What You Need To Know About Bridging Loan Rates

May 7, 2012 by  Filed under: Loans 

What are bridging loan rates, you say? These are the interest rates that you will be paying along with the actual loan itself, which varies according to the type of loan you will use – open or closed bridging loan, and depending on how long you wish to borrow the money for.

With an open bridging loan, the existing property may not have been carried out in the market yet, but the client is already considering of buying a new property. Therefore, the bridge is still open. To lenders, this type of bridge has higher risk as there is a possibility that the property sale would fall through. In a closed bridging loan, on the other hand, usually the existing property of the applicant is ready for exchange on the market. This is more favorable to lending companies as this has lower risk levels for them. So are far as varying rates are concerned the a closed loan is more favourable than a open loan therefore commanding lower rates.

Now that we have known what bridging finance rates are, let’s talk about the rate itself. Most people who are interested in getting a bridging loan know that these rates are high in comparison. By high, we mean it is higher than the possible interest rate you will be paying on a long-term loan. The reason behind this is plain and simple – it is a brief-term loan. Lenders need to raise the interest rate so that they can create profits even if they have provided funds for only a short span of time.

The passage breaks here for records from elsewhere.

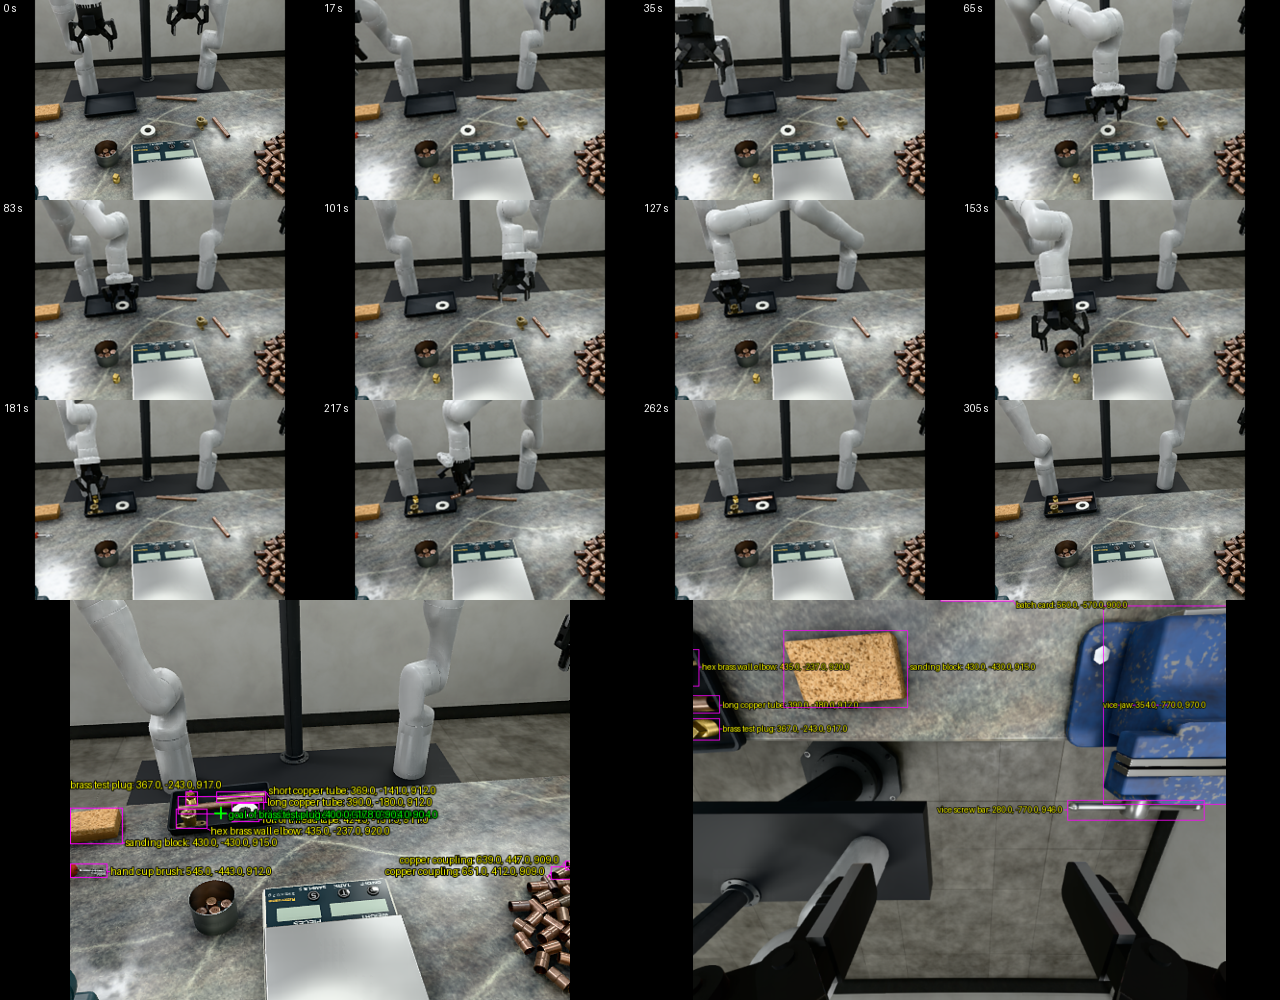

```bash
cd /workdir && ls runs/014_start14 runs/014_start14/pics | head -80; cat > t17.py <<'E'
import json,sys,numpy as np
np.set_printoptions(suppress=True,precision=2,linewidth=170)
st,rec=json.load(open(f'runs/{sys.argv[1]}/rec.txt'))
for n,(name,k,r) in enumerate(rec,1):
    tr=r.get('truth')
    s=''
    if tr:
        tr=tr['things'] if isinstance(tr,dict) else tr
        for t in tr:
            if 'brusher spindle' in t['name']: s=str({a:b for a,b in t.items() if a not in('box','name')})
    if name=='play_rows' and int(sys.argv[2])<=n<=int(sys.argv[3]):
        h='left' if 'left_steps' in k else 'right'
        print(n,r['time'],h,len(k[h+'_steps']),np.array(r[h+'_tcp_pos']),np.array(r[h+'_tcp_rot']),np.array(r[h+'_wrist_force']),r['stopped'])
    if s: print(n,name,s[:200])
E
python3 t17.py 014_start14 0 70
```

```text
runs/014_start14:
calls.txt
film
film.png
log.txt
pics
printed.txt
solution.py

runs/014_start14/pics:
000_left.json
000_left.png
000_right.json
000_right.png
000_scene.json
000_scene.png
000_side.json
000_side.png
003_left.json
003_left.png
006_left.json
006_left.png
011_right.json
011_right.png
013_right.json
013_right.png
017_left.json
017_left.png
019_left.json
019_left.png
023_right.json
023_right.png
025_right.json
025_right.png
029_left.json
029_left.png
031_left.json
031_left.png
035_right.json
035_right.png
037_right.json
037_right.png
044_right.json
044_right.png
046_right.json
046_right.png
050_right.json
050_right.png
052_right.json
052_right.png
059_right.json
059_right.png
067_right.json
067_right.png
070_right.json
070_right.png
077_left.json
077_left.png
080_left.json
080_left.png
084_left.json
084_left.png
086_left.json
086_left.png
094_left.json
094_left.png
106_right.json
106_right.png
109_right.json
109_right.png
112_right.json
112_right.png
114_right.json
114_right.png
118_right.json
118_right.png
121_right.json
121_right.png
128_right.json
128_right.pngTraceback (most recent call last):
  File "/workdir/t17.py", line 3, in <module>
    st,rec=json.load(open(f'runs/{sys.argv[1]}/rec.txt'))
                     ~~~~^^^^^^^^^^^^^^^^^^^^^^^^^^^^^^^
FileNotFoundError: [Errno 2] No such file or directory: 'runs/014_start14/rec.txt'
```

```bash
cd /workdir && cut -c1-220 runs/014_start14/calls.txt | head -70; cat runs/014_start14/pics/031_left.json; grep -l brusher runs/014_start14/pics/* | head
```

Moreover, the borrower is certainly not required to pay the loan back soon if it is indeed not costly than a lengthy loan. In this case, the choice is all yours. If you do not pay the loan back in time, the assets you listed as collateral or security will be retrieved. And because a great deal of cash is at stake here, usually an amount not lower than $25,000 determine that you will get the property or your business back. Lending companies have plenty of options here, but normally, they prefer to have your most valuable equipment or property as collateral. This type of loan is most always a secured loan against property or assets.

Despite of the fact that bridging finance rates are higher, you still have the opportunity to make it somewhat lower. All you need to do is to provide a proof that there is a very little chance for you to not pay back the loan in time. Usually, certain paperworks that prove your ability to pay the loan would suffice along with added security.

The bottom line? It all comes down to the levels of supply versus demand. If the companies happened to encounter numerous risky loans, then they would have to deal with all the hassles of selling off the collateral used. Most companies prefer a smoother transaction with the borrowers, that is why they make more funds available for this type of loan. And when the fund supply is greater than the loan, the rates tend to go down – same with what happens with any product or service we see on the market today.

Sunrise Commercial are a commercial loans brokerage in the UK who offer great bridging loan rates for people looking to raise money to buy auction property.